Back in the day when Saints Row first hit the market it was pretty much known as nothing more than an ok Grand Theft Auto knock off. And it was. Volition’s response, over the top silliness. And in my opinion this move worked. Each title after the initial release managed to get even stranger and push the limits of decency.
To the point where Saints Row: The Third is definitely not a game for the kids. Following on from the first two games you play the leader of the Third Street Saints but this time in the new location of Steelport. Where your fame has captured some unwanted attention.
You’re Going To need A Bigger Wardrobe.
Along with updated graphics, which includes tweaked lighting, environments and visual effects, this Remastered version includes ALL available DLC. And trust me when I say that there is a huge swag of extra cosmetics included with the DLC. True to Saints Row style you can dress up as almost anything, with some truly bizarre combinations to be had. I have always found too much in the the way of cosmetics a bit painful. I have a compulsion to own it all but generally end up using a very basic get up. The three mission based DLC, Genkibowl VII, Gangstas in Space, and The Trouble with Clones, add even more over the top silliness and content to a game that already includes things like a big purple sex toy to use as a melee weapon.
Pimp My Tiger.
As an open world sandbox game you have free access to explore the city of Steelport at your leisure. Missions will come to you via your mobile phone and you can do them if you want. Or you can concentrate on taking out rival gang hubs, earning money and buying up businesses. All these actions will increase your influence in each area and give you more income to spend on guns and clothes. There is also the Auto, side to this Grand Theft Auto knock off. Cars, lots of cars. You can see the sights of Steelport from the comfort of a tiger shaped motorbike, or even a tank! And carjacking the locals and returning the vehicle to your garage will allow you to access it via your mobile phone.

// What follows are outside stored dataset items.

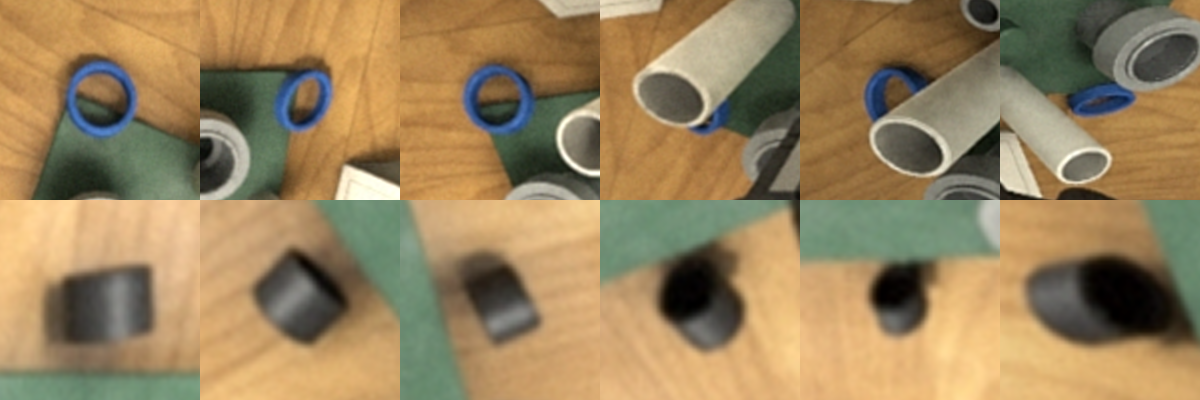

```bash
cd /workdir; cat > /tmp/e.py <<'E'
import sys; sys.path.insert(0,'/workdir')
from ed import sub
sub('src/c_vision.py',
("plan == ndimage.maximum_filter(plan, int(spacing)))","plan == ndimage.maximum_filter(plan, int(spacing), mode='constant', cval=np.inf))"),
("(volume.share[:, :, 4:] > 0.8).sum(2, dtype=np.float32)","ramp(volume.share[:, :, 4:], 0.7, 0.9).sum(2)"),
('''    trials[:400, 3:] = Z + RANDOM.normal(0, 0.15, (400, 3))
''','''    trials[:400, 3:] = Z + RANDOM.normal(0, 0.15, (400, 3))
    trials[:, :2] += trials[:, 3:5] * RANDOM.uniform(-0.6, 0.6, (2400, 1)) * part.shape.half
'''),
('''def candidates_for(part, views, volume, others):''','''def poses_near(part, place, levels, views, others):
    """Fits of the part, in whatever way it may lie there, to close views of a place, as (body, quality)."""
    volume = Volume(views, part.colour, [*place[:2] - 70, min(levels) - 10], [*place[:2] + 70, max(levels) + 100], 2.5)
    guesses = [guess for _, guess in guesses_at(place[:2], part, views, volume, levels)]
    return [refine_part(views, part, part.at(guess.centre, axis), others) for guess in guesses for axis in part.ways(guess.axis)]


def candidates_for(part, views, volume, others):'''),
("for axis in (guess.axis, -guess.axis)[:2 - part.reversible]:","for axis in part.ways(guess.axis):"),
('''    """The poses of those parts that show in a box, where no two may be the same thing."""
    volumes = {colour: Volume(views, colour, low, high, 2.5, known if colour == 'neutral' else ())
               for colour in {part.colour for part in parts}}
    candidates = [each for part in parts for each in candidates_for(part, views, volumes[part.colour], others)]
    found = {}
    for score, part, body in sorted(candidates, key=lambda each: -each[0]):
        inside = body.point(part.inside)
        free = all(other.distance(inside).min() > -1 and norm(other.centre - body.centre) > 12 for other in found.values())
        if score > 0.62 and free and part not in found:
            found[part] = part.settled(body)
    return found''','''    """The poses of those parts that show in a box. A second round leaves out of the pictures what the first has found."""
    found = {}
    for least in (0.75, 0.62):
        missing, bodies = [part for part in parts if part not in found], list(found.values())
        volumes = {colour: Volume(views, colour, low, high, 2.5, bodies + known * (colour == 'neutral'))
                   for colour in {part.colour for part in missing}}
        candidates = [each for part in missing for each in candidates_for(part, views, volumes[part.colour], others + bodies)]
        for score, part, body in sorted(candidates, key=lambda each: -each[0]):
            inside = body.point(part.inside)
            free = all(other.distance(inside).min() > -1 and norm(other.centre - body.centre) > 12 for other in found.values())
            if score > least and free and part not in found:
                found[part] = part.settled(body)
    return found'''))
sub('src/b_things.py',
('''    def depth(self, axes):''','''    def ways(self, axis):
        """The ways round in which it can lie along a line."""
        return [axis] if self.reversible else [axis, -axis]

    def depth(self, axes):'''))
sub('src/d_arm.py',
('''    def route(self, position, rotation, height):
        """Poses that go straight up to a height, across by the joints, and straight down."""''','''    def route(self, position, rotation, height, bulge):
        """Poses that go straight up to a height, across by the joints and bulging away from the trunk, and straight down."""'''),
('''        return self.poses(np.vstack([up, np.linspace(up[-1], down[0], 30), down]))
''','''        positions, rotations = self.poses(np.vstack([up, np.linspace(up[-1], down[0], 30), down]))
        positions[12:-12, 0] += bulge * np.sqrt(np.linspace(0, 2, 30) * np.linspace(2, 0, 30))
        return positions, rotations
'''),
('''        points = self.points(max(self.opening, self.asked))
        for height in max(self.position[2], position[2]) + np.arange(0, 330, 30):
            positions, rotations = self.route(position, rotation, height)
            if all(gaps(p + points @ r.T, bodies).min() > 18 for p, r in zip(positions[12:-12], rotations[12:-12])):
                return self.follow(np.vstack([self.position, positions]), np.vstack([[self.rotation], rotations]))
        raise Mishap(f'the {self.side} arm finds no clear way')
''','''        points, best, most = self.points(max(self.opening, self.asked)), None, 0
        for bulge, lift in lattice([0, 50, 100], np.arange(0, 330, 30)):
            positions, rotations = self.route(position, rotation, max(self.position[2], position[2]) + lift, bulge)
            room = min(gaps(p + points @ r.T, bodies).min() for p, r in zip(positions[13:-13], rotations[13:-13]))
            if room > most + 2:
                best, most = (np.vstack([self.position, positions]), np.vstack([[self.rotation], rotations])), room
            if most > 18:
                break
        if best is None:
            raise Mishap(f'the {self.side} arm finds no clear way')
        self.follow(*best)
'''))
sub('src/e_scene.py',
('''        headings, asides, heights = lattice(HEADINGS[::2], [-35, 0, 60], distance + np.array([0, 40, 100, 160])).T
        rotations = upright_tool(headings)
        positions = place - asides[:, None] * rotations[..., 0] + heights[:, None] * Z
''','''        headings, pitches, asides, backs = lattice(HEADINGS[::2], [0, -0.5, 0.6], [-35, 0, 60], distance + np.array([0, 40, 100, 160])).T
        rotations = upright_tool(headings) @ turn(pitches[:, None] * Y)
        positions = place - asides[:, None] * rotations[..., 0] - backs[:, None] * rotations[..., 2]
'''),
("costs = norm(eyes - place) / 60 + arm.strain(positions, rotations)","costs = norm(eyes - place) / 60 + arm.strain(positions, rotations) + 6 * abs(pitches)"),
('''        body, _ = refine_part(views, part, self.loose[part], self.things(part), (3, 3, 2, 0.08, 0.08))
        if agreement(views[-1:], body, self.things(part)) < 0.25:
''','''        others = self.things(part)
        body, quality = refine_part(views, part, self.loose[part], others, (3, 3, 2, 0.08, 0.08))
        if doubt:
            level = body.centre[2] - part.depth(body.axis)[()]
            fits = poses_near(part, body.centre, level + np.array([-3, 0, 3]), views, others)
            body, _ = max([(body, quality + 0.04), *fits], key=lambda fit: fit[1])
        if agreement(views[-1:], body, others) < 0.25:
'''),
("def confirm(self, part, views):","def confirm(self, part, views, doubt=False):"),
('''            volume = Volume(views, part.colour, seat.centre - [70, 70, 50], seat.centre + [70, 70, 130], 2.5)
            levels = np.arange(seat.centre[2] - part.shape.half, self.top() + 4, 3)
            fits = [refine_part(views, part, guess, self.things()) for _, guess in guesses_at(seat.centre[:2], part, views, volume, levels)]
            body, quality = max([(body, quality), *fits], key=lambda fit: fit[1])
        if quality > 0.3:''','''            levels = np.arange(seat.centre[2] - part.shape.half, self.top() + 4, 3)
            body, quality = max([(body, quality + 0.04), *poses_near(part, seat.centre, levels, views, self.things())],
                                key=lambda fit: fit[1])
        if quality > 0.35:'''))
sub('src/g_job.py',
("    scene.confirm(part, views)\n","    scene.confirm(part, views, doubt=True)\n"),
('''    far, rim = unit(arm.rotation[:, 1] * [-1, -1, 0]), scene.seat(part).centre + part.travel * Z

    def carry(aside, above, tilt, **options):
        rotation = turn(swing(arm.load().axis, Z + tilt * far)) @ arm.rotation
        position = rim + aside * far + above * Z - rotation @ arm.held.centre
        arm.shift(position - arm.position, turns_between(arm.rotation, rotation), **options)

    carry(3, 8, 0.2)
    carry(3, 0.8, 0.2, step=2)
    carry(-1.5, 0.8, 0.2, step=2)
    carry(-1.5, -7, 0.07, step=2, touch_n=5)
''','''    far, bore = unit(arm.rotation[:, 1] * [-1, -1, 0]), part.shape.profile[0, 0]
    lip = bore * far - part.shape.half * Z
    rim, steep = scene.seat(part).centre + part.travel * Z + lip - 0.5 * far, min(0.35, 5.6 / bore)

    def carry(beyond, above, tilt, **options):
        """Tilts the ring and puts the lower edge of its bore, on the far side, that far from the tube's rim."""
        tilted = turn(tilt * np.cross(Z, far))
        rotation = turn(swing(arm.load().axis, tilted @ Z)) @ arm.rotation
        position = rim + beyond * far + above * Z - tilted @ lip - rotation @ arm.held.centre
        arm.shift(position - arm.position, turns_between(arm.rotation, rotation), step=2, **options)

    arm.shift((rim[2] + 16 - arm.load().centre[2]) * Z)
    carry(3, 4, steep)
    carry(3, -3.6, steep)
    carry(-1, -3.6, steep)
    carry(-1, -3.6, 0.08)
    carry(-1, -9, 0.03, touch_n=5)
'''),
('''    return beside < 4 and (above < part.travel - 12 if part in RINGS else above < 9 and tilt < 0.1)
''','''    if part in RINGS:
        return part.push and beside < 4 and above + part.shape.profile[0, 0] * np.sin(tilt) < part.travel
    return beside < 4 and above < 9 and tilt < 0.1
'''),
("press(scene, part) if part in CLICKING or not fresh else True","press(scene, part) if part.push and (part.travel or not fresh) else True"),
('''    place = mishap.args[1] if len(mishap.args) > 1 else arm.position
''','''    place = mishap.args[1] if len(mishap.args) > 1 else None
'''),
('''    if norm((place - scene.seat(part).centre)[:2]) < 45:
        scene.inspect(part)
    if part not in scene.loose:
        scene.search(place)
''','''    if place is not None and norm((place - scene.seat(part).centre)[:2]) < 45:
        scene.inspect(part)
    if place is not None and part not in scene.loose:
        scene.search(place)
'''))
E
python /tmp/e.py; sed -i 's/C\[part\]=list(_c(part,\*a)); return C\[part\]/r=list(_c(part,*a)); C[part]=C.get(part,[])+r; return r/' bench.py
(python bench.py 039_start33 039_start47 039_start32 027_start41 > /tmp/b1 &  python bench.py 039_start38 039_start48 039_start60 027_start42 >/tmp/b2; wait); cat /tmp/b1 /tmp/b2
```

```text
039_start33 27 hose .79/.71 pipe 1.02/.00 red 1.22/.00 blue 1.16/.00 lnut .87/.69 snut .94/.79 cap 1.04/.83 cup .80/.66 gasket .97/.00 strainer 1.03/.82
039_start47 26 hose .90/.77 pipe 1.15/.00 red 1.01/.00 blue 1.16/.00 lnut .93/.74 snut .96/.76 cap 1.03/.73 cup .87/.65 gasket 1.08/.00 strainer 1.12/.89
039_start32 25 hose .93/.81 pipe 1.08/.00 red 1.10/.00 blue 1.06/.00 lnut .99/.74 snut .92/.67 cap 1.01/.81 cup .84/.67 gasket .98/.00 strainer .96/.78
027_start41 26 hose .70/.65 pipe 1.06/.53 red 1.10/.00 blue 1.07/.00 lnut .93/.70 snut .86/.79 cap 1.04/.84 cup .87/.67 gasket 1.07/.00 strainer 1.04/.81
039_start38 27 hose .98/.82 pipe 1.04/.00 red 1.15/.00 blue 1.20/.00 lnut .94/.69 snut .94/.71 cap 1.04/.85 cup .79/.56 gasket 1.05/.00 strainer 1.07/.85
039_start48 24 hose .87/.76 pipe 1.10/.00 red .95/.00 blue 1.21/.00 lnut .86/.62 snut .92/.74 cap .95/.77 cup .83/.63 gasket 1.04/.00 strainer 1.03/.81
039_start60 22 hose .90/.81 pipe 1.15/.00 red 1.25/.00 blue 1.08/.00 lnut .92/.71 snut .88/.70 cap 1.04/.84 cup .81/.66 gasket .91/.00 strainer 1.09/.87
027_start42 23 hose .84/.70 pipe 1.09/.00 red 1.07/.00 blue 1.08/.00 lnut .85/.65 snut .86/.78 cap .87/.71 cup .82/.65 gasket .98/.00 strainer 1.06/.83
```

In addition to the story based open world you also have access to Whored Mode (say it again think Gears of War). A wave based mode that sees you facing a set number of opposition with a predetermined weapon load out. This is all about a fast time and good score. Whored Mode is a nice distraction but is very shallow. One play through will be all you need to get the giggles and appreciate the humour, but you will be unlikely to go back for more. Although you can play Whored Mode with a mate so that may entice a revisit.
For many, riding on the coattails of a classic is something to be frowned upon. But taking a known successful formula and going a bit crazy with it, well you can’t argue with that. The Saints Row franchise has never hidden its roots, on the contrary, it has dyed them bright purple, and put on a g-string. Original ideas are becoming more and more rare so working with existing ones is far more common and when done right can be a good thing. Saints Row The Third is a solid piece of gaming aimed at the adult market. Even just running around with a giant dildo in hand brings a smile to my face. Whoever had to work on the movement physics for this must have had a ball!
We are in a very serious world at the moment. Take this piece of entertainment for what is meant for, to bring a smile and some escapism from real life.